By 27 Febbraio 2022No Comments

Ecco a voi il prologo di un racconto erotico ambientato in un medioevo di contadinelle e cavalieri dalle armature lucenti.

Buona lettura!

Le campane della chiesa suonavano invitando alla messa vespertina i fedeli del villaggio e delle campagne circostanti.

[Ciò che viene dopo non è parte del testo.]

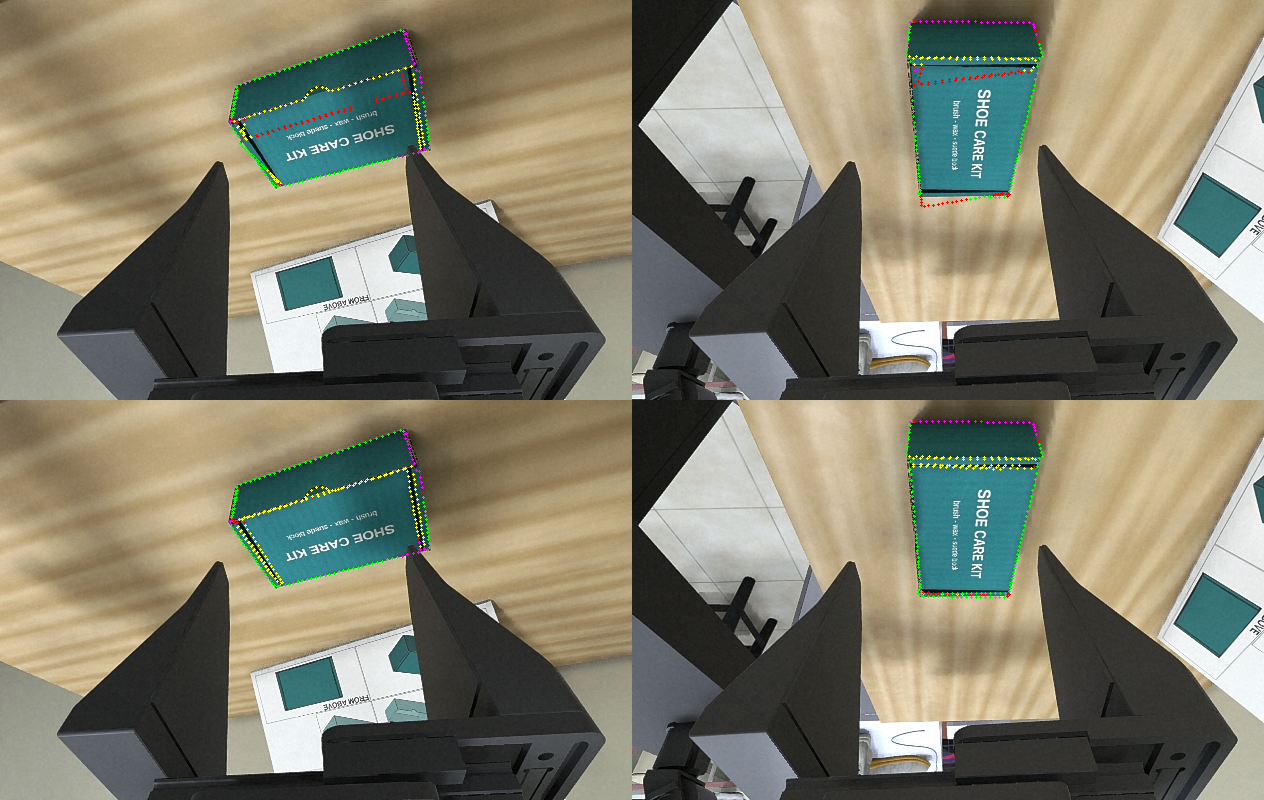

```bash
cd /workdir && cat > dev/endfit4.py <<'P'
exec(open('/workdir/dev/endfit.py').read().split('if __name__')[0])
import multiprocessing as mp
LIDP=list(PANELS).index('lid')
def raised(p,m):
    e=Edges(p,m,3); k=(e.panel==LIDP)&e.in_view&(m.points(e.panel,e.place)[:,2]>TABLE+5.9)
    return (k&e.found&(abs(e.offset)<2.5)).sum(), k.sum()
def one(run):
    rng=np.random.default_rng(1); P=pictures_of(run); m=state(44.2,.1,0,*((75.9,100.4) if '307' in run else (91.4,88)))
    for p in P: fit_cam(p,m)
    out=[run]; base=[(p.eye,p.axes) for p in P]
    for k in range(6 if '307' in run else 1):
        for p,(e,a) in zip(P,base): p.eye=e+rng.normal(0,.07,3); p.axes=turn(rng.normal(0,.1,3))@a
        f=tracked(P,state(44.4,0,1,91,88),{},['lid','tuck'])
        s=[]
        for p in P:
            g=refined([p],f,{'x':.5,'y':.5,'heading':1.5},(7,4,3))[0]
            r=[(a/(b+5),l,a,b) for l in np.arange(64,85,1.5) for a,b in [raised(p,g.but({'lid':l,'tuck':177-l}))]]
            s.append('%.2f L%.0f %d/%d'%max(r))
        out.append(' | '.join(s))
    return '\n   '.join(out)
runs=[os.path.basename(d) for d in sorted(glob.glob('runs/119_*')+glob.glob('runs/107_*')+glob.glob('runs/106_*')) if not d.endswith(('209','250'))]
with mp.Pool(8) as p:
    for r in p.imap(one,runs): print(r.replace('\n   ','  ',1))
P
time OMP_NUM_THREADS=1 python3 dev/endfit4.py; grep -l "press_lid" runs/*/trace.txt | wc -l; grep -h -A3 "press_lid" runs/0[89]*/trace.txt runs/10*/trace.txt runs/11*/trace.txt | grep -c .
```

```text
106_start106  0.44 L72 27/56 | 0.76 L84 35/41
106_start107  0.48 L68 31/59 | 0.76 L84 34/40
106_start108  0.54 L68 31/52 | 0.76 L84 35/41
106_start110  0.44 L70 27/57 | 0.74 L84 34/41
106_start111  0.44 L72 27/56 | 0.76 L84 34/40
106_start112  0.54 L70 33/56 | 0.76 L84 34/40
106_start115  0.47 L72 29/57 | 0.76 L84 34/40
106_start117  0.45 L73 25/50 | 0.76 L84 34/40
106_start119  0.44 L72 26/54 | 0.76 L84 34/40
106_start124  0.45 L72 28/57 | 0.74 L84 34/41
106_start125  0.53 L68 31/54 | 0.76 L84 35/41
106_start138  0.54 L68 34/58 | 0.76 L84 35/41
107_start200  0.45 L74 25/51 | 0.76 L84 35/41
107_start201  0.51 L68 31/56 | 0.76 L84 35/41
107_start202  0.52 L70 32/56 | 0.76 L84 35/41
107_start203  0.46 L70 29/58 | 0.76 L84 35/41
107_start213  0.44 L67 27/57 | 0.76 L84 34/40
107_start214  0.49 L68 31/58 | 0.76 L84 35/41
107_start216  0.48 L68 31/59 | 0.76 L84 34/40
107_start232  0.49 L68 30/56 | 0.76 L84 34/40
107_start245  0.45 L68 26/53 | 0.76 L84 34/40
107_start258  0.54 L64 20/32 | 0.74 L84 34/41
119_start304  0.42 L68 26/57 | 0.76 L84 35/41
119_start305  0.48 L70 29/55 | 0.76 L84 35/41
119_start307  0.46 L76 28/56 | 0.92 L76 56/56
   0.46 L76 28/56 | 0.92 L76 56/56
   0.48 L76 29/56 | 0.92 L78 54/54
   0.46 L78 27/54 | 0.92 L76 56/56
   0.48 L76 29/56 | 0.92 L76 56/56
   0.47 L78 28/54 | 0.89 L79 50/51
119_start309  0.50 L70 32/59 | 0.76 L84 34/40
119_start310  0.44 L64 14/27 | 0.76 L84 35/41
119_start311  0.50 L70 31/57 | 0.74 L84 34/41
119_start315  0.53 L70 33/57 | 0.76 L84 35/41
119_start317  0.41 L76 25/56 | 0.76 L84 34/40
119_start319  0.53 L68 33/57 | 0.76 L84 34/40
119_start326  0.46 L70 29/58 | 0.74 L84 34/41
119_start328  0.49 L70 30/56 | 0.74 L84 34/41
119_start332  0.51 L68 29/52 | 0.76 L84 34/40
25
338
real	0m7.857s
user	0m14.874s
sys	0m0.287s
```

Rosina aveva da poco lasciato la propria casa appena fuori dal villaggio e si stava incamminando verso la chiesa quando da dietro sentì il rumore di zoccoli sul selciato. Era un cavallo che le si avvicinava con passo lento e incerto accompagnato da strani rumori metallici. Quando il cavallo le fu abbastanza vicino, Rosina si fece da parte per fargli strada dirandosi a guardare chi stesse per superarla. Un cavallo di color nero, con le bardature da guerra e dei vessilli inusuali portava in groppa un cavaliere coperto da una pesante armatura che stentava vistosamente a reggersi. Dopo aver superato Rosina, il cavaliere aveva improvvisamente perso l’equilibrio e cadendo rovinosamente a terra. Il cavallo, fatto qualche metro e non sentendo più il carico addosso, si era fermato.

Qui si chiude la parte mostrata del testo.